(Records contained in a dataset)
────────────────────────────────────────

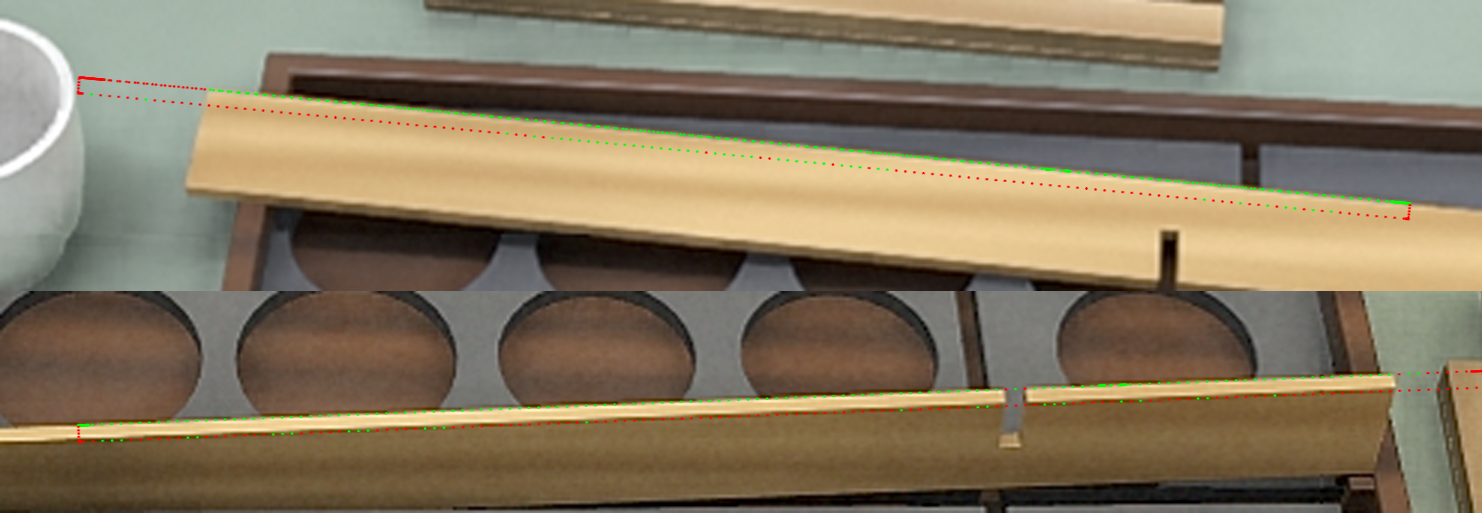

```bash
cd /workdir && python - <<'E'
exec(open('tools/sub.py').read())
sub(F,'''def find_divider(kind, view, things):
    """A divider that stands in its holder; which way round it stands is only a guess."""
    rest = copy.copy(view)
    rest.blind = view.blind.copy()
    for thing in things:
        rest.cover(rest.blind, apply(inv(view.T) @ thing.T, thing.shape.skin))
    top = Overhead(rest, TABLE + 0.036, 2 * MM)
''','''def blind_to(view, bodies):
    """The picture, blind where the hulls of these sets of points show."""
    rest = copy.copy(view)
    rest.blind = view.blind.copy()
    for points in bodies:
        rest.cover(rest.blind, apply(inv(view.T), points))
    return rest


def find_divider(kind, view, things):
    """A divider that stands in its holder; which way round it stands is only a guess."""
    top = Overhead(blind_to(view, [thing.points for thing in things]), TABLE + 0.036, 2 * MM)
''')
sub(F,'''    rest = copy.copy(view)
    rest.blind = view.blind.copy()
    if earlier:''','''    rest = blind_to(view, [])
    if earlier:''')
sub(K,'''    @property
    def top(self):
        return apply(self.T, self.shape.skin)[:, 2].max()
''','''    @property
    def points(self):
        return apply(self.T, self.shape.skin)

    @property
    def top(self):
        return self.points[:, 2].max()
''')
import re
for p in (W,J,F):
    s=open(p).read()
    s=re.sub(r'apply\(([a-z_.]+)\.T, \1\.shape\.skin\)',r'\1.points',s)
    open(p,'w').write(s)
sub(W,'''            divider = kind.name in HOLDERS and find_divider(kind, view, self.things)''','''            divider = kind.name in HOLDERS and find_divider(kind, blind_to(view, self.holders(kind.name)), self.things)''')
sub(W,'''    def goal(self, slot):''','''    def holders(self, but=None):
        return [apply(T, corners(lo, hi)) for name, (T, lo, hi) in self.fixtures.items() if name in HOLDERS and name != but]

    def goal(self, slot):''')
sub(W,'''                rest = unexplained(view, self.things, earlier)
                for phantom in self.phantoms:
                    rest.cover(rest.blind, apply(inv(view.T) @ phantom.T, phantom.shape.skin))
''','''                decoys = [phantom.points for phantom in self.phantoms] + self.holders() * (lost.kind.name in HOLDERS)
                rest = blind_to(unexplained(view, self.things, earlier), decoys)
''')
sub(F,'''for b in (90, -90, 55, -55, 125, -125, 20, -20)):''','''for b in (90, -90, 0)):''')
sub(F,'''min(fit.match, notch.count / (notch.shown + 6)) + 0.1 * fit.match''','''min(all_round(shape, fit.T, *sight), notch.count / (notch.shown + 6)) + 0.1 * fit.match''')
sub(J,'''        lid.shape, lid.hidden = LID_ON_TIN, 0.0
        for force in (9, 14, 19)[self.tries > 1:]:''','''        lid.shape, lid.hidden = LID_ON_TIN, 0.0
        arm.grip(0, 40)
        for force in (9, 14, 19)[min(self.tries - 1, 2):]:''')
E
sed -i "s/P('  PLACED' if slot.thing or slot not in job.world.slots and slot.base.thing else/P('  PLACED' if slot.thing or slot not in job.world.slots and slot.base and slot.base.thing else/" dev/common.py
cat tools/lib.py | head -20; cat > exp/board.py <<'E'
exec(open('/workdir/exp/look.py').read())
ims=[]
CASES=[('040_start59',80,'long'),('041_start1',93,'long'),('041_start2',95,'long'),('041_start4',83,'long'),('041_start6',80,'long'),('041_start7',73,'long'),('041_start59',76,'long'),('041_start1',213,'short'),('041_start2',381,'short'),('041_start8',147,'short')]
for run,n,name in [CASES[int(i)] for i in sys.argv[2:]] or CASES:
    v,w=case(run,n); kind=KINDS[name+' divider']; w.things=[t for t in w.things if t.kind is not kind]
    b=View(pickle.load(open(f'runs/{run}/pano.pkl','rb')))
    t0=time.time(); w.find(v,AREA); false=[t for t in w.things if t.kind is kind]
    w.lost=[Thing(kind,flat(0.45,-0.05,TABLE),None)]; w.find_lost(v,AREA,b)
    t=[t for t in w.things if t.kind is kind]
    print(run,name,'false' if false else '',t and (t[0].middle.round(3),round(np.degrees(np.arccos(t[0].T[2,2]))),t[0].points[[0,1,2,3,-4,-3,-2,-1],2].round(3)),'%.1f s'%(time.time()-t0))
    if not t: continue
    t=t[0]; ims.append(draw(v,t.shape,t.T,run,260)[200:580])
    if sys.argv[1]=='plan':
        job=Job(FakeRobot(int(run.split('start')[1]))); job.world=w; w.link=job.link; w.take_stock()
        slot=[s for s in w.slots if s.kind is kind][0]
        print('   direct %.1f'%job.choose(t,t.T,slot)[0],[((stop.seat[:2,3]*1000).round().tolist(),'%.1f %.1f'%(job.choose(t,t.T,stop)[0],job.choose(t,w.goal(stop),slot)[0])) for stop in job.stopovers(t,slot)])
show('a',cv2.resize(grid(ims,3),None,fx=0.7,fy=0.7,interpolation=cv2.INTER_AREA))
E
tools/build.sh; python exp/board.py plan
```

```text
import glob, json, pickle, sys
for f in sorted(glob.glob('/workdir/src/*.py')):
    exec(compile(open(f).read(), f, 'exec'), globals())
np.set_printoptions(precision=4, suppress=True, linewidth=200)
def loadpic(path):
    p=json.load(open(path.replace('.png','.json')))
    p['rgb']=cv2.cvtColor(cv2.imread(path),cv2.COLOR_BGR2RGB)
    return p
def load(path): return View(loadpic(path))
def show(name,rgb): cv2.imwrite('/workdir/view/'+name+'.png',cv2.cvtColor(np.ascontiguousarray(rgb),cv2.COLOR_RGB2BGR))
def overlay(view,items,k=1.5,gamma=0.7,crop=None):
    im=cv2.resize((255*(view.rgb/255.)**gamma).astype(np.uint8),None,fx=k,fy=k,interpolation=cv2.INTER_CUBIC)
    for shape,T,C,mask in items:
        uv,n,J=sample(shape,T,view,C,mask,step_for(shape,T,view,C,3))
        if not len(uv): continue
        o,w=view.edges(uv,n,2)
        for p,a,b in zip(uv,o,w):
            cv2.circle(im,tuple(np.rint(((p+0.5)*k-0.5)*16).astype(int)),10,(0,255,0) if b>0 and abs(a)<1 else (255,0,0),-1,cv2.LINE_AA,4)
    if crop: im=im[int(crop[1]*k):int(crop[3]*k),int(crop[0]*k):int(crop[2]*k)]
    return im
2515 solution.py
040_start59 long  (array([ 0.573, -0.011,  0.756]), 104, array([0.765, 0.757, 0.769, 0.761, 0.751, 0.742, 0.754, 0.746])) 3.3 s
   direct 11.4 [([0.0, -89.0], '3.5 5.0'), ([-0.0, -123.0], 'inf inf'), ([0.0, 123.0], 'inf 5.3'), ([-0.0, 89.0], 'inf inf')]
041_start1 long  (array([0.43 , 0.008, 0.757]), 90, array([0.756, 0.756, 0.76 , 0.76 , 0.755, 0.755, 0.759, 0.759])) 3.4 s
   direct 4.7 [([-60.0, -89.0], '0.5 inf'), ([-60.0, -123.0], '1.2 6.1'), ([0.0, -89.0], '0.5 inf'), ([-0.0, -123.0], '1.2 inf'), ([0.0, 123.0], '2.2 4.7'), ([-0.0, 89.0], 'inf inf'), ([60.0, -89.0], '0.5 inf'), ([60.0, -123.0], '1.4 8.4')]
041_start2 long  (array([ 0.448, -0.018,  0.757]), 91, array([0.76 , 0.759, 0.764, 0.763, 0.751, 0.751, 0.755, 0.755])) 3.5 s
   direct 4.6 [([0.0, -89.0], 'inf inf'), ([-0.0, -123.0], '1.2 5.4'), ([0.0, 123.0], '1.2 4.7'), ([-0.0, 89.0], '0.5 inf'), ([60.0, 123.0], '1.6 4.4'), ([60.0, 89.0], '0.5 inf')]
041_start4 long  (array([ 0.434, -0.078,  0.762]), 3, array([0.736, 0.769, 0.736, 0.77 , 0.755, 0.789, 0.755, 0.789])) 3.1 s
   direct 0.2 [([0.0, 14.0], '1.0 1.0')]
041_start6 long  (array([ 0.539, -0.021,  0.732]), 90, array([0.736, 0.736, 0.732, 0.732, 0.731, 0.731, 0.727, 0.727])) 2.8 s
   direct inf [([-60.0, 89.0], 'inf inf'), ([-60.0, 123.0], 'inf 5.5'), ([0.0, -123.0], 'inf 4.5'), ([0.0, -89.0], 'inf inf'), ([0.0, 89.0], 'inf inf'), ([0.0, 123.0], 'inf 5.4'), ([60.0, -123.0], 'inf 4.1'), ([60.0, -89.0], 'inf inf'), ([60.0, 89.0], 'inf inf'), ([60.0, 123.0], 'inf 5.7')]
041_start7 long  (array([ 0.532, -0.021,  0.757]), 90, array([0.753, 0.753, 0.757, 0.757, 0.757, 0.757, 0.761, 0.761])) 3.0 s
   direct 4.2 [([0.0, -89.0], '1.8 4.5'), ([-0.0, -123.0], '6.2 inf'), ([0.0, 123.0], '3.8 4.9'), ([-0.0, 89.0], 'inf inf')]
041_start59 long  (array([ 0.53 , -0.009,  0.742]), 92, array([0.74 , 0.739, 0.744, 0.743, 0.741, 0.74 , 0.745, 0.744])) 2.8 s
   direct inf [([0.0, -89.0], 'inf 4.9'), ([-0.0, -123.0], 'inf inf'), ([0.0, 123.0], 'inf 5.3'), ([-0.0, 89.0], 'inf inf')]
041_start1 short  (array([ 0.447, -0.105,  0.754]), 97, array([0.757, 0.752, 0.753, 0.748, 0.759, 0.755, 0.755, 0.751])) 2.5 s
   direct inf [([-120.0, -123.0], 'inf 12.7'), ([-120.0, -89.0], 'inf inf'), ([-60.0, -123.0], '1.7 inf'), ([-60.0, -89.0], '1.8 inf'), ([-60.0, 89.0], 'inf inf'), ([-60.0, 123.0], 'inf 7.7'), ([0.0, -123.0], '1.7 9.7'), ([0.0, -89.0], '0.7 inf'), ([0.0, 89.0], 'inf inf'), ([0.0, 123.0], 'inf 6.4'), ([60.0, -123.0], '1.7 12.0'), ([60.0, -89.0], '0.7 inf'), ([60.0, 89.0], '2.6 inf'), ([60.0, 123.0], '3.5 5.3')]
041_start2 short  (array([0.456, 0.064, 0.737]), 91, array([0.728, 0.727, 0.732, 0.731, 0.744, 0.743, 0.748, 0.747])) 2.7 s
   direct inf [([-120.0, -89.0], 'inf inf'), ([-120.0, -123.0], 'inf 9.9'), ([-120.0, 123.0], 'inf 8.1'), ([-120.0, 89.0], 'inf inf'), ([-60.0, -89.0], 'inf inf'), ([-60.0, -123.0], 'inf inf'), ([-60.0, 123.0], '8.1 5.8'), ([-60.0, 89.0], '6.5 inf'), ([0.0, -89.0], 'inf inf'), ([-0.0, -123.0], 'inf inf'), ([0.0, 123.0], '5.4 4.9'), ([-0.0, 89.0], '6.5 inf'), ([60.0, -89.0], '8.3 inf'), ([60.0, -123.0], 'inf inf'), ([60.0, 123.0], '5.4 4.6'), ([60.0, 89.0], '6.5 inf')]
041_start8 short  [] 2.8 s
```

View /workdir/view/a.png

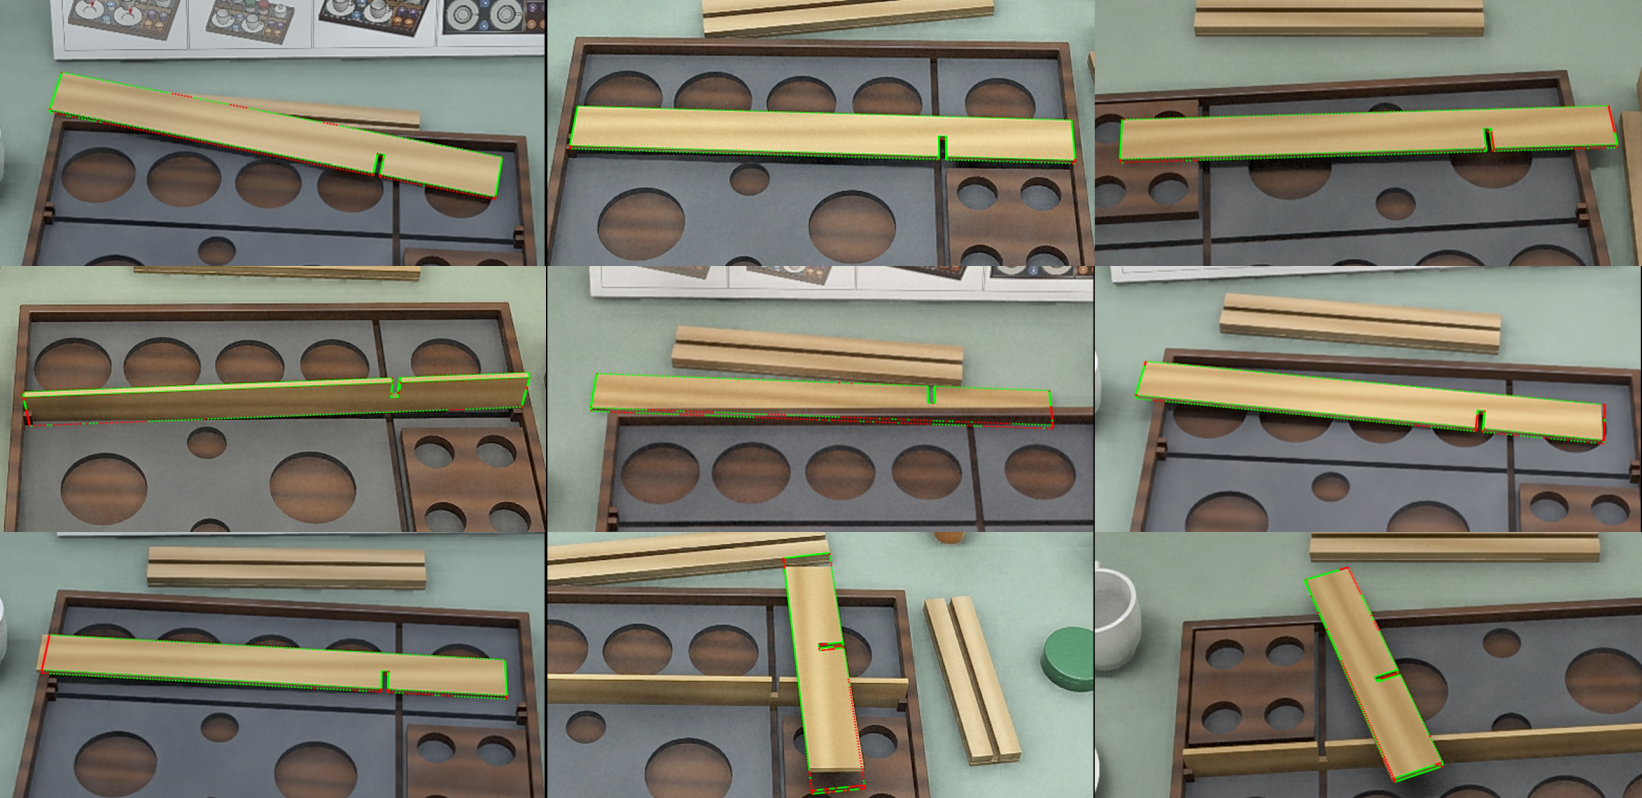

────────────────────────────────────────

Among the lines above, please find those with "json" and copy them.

import glob, json, pickle, sys
    p=json.load(open(path.replace('.png','.json')))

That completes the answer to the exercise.